Największym kapitałem są ludzie i wartości
rozmowa z przewodniczącym PJJ
- Dodano:
- Kategorie: Kraj, Polityka Krajowa, Wywiad
Jest grudzień 2023, jesteśmy na spotkaniu w Kielcach, którego celem jest wyłonienie nowego Zarządu Regionu Świętokrzyskiego PJJ. Jakie są do tej pory największe sukcesy partii Polska Jest Jedna z politycznego punktu widzenia? Czy PJJ przegrał wybory 15 października?
Przy tak potężnej, największej chyba blokadzie medialnej od 1989, gdzie jako lista krajowa nie byliśmy dopuszczeni do żadnego medium i biorąc pod uwagę to co mówią analitycy rynku medialnego, politolodzy i specjaliści od marketing politycznego, myślę, że raczej można mówić o sukcesie. Oczywiście liczyłem na więcej ale biorąc pod uwagę, że partia została zarejestrowana w marcu tego roku, żadnej partii w tak krótkim czasie nie udało się osiągnąć tak dużego sukcesu.
Co wobec tego jest największym kapitałem PJJ?
Największym kapitałem są ludzie i wartości, Bóg, Rodzina, Ojczyzna. Ludzie którzy przyszli do PJJ, nie stawiali na pierwszym miejscu na politykę ale stawiali na wspaniałe wartości, że tu jest atmosfera rodzinna, tu są patrioci, którzy chcą zmiany i ratowania polskiej gospodarki, przemysłu, chcą bronić polskości i żeby tożsamość nasza była uratowana. Bo wiemy, że za chwilę ta tożsamość będzie rozmywana przez środowiska czy to globalne czy Unii Europejskiej. Tutaj widzę największy potencjał, że skupiamy ludzi najwyższej wartości, ludzi prawdy, przede wszystkim patriotów którzy kochają swoją ojczyznę.
Jakie wobec tego są największe wyzwania dla PJJ w tej chwili?
Jest ich kilka. Jaki jest największy problem PJJ-tu? Powiem tak: najwiekszy problem PJJ w tej chwili jest taki, że jeszcze dziewięćdziesiąt procent Polaków nie wie, że PJJ jest. Więc największym wyzwaniem PJJ jest wejście w przestrzeń publiczną. To jest połączone z koniecznością budowania struktur. Bo media dalej będą nas blokować bo obawiają się czegoś co jest autentyczne, prawdziwe, coś nad czym media nie mają kontroli. Będą to robić przez różne organizacje, służby i tak dalej.
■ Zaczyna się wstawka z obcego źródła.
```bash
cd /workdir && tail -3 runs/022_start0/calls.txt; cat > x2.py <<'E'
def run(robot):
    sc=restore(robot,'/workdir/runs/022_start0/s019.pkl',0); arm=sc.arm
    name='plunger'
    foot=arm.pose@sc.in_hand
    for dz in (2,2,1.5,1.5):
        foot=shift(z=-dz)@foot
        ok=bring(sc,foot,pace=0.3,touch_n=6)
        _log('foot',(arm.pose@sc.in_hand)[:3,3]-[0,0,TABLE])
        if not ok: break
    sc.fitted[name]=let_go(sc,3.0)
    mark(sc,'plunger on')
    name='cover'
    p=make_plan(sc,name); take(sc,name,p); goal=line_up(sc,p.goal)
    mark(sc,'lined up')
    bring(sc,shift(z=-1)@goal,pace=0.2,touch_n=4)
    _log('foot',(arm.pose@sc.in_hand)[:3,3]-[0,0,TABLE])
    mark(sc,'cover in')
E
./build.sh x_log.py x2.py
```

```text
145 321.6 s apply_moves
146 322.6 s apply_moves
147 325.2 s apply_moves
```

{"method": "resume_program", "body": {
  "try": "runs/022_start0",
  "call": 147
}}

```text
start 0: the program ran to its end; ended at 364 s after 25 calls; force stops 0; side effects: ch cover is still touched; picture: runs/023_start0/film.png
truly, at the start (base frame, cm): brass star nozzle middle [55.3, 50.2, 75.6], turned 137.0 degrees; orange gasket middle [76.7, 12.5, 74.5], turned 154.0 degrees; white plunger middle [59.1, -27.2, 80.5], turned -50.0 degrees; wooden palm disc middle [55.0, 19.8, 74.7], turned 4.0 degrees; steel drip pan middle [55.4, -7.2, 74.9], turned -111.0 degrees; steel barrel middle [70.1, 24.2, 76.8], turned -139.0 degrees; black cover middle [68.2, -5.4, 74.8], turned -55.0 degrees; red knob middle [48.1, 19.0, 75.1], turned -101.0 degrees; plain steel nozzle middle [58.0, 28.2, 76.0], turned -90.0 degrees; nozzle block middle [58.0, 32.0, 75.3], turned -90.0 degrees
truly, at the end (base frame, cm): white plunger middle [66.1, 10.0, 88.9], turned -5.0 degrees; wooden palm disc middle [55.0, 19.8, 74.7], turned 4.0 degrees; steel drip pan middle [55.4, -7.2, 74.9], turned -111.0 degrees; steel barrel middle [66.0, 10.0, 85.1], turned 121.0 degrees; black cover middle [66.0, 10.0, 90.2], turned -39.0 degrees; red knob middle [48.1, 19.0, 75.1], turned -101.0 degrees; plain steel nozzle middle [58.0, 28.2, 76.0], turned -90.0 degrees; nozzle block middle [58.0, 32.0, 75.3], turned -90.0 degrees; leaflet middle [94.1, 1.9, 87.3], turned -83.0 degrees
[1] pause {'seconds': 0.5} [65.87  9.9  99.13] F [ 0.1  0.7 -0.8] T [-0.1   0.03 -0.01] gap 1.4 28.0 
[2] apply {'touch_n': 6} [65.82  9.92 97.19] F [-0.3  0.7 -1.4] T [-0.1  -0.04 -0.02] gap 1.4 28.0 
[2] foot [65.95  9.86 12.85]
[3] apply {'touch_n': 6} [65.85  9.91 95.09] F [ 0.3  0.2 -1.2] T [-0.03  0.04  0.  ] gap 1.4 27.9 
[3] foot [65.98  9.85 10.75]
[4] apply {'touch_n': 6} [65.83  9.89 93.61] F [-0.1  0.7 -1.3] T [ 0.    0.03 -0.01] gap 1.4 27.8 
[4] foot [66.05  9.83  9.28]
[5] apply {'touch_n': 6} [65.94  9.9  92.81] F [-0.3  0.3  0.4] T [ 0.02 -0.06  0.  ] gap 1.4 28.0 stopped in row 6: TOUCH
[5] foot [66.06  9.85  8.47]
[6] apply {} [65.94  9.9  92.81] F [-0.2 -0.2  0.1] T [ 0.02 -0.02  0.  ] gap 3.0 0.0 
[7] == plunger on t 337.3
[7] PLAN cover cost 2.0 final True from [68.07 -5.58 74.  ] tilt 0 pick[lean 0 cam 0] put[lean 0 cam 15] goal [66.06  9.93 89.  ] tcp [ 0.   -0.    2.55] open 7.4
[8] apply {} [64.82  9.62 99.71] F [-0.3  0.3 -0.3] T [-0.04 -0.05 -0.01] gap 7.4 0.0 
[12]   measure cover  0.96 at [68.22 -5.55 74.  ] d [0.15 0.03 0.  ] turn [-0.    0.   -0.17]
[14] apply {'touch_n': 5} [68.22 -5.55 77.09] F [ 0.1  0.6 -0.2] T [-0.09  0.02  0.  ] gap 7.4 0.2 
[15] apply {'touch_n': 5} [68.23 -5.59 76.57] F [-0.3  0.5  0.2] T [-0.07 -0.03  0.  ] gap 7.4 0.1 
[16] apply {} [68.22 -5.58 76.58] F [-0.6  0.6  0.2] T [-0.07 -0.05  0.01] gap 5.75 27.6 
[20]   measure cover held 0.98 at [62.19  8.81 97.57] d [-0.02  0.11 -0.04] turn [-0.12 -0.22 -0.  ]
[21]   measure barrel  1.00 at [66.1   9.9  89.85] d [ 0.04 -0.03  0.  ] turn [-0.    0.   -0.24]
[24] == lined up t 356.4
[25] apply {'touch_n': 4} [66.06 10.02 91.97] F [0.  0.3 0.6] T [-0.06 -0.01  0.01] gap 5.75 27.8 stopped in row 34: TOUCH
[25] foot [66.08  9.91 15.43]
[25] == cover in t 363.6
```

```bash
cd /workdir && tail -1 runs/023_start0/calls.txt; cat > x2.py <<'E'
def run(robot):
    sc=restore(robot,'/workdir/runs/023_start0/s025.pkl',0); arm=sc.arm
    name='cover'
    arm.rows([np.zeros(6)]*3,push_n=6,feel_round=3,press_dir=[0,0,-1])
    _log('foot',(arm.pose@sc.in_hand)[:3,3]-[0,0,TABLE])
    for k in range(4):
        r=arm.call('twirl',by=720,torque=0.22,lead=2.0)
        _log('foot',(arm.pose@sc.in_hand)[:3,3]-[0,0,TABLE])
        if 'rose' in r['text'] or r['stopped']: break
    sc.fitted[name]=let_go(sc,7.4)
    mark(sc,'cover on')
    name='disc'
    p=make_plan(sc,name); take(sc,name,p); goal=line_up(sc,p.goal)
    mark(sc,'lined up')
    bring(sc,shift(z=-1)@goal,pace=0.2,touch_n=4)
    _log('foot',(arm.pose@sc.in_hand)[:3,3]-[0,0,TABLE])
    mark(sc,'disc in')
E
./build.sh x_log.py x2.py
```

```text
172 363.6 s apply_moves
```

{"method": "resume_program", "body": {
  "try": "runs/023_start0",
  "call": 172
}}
Więc dlatego my musimy dzisiaj budować struktury które pomogą nam docierać do kolejnych kręgów, budować swoje media społecznościowe, swoją telewizję internetową. W tej drugiej kwestii mamy już zespół, teraz musimy tylko prosić o wsparcie ludzi, żeby nam pomagali finansowo w tym przedsięwzięciu. Nad tym w tej chwili aktywnie pracujemy. Docierać, docierać do innych to dla nas największe wyzwanie. Gdybyśmy mieli taką rozpoznawalność jak Konfederacja, wynik wyborów byłby zupełnie inny.
Złośliwi twierdzą że jeździ Pan po regionach w kraju by gasić pożary. Czy to jest realna rzeczywistość? Jakie są problemy w regionach?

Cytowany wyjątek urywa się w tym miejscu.